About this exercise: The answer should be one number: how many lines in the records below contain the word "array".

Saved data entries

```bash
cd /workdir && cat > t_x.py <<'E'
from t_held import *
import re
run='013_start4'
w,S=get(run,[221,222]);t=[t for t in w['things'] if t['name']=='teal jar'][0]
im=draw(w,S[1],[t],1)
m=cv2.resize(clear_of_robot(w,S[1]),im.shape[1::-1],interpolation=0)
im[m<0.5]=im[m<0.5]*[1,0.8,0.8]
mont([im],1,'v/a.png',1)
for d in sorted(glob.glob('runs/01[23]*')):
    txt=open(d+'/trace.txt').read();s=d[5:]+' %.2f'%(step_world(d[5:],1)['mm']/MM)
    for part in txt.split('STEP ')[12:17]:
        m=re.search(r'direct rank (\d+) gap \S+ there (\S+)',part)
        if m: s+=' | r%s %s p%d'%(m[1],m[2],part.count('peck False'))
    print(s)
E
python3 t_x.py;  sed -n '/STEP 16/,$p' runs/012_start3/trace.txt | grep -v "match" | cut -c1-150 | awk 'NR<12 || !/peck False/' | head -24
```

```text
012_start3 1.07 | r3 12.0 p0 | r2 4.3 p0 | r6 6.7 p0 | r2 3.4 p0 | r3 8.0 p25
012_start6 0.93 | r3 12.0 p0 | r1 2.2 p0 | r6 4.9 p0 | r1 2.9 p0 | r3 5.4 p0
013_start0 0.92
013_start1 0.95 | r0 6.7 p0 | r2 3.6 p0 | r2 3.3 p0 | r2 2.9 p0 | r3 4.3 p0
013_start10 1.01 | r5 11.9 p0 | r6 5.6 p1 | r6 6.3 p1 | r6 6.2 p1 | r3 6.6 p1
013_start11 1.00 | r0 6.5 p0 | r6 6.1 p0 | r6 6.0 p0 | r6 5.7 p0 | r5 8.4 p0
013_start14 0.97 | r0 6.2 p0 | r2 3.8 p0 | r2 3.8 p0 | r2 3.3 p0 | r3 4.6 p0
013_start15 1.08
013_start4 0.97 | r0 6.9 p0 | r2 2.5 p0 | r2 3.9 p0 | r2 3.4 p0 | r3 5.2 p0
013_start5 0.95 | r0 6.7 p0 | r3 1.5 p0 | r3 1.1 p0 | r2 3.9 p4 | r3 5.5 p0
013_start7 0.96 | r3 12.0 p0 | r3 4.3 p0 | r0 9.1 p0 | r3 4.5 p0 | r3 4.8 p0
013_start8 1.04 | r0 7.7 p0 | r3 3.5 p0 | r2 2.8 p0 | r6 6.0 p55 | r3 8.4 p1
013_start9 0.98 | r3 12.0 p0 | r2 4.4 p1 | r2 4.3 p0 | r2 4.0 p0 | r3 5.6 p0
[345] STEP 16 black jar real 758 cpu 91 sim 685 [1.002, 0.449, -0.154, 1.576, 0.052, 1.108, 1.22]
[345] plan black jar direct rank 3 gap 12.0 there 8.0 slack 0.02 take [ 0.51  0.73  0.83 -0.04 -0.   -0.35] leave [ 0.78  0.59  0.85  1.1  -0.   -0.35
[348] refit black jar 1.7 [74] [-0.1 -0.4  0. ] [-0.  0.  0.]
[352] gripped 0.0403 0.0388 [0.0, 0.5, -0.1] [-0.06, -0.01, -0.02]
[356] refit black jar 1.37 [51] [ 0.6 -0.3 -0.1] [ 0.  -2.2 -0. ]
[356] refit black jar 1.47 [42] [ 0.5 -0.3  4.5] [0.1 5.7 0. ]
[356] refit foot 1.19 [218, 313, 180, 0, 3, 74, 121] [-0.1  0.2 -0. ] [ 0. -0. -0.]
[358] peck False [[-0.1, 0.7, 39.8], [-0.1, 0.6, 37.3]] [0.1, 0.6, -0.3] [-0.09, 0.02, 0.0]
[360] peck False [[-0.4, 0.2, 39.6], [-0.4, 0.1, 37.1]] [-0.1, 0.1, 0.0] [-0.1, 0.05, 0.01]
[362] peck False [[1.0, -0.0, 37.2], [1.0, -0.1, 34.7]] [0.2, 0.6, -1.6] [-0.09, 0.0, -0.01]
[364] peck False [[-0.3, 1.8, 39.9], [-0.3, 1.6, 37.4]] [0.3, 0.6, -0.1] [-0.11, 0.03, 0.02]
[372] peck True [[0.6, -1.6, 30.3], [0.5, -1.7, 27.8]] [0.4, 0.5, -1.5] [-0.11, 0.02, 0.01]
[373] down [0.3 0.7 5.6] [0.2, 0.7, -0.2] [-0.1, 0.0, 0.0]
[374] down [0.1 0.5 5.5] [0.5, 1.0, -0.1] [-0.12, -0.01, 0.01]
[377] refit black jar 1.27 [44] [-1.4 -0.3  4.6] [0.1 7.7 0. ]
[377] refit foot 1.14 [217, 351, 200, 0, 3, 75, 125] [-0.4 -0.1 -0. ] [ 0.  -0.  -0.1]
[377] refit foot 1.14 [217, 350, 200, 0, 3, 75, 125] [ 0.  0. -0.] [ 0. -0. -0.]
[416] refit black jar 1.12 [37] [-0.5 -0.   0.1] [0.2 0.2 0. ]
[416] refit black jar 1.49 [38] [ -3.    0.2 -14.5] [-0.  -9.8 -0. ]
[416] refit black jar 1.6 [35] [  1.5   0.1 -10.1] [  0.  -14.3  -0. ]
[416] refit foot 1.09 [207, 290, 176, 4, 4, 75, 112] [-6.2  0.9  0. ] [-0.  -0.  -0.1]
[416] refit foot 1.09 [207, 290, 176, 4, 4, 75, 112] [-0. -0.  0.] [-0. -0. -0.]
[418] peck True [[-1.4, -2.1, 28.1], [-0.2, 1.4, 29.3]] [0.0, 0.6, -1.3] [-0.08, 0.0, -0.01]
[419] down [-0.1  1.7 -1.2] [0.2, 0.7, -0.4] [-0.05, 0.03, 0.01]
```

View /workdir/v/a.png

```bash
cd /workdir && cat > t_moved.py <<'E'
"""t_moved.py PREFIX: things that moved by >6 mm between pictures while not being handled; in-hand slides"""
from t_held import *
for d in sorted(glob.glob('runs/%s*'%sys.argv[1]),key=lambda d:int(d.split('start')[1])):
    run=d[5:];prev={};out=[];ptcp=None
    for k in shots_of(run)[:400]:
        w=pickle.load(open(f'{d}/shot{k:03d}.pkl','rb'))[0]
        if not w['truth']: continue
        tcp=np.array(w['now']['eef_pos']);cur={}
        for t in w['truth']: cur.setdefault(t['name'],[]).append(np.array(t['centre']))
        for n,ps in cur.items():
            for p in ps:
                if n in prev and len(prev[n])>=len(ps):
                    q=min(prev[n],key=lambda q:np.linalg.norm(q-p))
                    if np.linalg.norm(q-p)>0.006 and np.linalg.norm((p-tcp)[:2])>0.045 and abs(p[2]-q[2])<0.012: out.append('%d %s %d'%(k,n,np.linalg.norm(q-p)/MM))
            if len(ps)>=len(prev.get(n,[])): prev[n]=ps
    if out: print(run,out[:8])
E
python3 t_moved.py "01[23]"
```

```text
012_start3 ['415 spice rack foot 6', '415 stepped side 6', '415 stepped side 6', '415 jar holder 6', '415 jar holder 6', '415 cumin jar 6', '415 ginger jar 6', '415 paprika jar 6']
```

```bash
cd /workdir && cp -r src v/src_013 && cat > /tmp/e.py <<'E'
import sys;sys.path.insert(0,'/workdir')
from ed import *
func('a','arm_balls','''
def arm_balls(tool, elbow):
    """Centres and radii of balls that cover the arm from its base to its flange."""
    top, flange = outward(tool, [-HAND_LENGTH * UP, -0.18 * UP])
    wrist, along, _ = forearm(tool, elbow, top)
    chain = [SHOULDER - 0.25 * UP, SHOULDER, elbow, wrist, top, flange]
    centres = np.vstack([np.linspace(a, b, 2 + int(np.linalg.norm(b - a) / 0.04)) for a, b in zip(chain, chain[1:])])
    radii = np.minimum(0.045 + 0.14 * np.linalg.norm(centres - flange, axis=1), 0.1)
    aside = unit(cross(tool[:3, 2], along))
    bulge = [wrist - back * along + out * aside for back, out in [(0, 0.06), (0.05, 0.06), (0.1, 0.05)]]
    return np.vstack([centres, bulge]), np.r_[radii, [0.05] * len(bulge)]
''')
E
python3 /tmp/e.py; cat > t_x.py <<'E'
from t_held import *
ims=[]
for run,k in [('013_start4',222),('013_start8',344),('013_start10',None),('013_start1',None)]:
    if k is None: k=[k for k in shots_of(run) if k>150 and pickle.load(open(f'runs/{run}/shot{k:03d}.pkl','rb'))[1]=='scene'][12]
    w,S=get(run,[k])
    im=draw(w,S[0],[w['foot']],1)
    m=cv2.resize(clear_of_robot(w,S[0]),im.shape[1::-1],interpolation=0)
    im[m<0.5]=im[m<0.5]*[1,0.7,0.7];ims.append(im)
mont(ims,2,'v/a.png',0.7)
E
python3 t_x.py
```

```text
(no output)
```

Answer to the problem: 2